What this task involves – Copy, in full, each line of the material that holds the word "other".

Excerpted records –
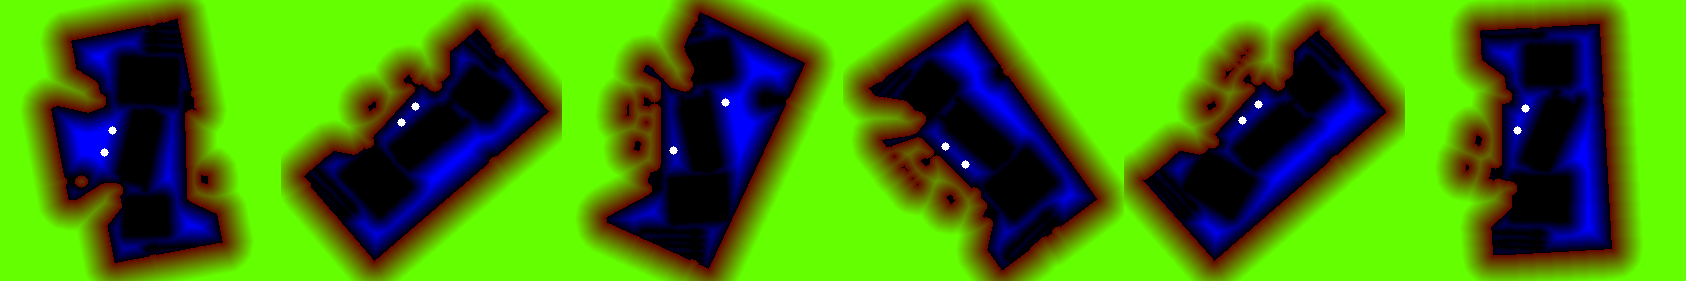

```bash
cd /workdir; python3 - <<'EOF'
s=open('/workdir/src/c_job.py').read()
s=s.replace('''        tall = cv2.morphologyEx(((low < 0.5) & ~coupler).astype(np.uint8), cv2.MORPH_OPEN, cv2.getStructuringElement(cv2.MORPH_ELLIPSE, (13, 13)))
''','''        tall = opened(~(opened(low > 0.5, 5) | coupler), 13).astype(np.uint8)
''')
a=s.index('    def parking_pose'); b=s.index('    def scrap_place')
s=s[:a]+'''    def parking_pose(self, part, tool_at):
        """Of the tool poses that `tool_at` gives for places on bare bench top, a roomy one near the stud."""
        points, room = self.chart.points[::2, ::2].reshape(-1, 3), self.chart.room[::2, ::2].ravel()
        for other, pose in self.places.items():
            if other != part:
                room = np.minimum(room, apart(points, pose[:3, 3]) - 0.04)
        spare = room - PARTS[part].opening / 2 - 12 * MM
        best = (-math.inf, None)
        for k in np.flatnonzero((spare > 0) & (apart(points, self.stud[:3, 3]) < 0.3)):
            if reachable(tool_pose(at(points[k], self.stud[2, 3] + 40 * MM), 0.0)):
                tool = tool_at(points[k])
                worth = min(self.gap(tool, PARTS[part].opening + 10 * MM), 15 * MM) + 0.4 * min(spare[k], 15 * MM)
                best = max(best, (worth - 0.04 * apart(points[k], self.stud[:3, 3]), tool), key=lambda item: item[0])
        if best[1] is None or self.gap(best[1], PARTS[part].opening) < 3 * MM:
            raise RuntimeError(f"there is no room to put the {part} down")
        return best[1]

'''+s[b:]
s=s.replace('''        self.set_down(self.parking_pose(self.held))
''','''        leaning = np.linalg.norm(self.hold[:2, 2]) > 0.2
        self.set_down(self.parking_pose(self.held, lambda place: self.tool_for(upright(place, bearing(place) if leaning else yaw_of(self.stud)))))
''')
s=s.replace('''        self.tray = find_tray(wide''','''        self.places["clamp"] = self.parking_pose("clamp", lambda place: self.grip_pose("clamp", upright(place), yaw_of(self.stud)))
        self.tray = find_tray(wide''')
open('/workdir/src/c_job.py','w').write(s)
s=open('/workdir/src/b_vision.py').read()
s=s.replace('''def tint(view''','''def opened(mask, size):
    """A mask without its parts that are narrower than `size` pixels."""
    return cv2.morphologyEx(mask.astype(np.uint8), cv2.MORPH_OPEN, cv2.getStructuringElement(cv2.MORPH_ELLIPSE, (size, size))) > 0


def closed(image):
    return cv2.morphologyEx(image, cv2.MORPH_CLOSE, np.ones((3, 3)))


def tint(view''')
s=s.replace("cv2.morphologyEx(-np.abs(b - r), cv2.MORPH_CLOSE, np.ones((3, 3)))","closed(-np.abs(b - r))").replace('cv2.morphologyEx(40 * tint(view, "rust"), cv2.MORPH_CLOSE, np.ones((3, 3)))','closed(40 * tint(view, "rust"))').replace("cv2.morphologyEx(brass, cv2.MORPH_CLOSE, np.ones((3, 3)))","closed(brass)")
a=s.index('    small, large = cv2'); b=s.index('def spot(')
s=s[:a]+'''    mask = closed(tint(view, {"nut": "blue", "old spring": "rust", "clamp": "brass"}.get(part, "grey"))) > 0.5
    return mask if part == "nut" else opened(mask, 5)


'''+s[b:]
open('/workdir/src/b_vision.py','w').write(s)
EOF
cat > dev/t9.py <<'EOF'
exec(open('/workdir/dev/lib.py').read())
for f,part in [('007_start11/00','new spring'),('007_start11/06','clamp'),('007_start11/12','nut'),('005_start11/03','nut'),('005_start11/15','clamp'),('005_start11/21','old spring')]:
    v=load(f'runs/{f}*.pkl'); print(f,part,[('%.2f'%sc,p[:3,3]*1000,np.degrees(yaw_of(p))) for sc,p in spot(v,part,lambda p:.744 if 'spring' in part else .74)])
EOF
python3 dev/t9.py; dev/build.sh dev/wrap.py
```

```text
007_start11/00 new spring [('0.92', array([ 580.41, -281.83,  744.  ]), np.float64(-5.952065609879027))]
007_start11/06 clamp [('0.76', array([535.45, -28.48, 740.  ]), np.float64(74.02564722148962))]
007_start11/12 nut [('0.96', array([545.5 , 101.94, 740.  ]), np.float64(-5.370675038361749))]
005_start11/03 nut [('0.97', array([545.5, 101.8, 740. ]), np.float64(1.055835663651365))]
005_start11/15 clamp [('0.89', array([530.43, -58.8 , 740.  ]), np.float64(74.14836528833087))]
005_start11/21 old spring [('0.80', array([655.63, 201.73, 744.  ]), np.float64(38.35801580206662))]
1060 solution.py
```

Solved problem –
        for other, pose in self.places.items():
            if other != part:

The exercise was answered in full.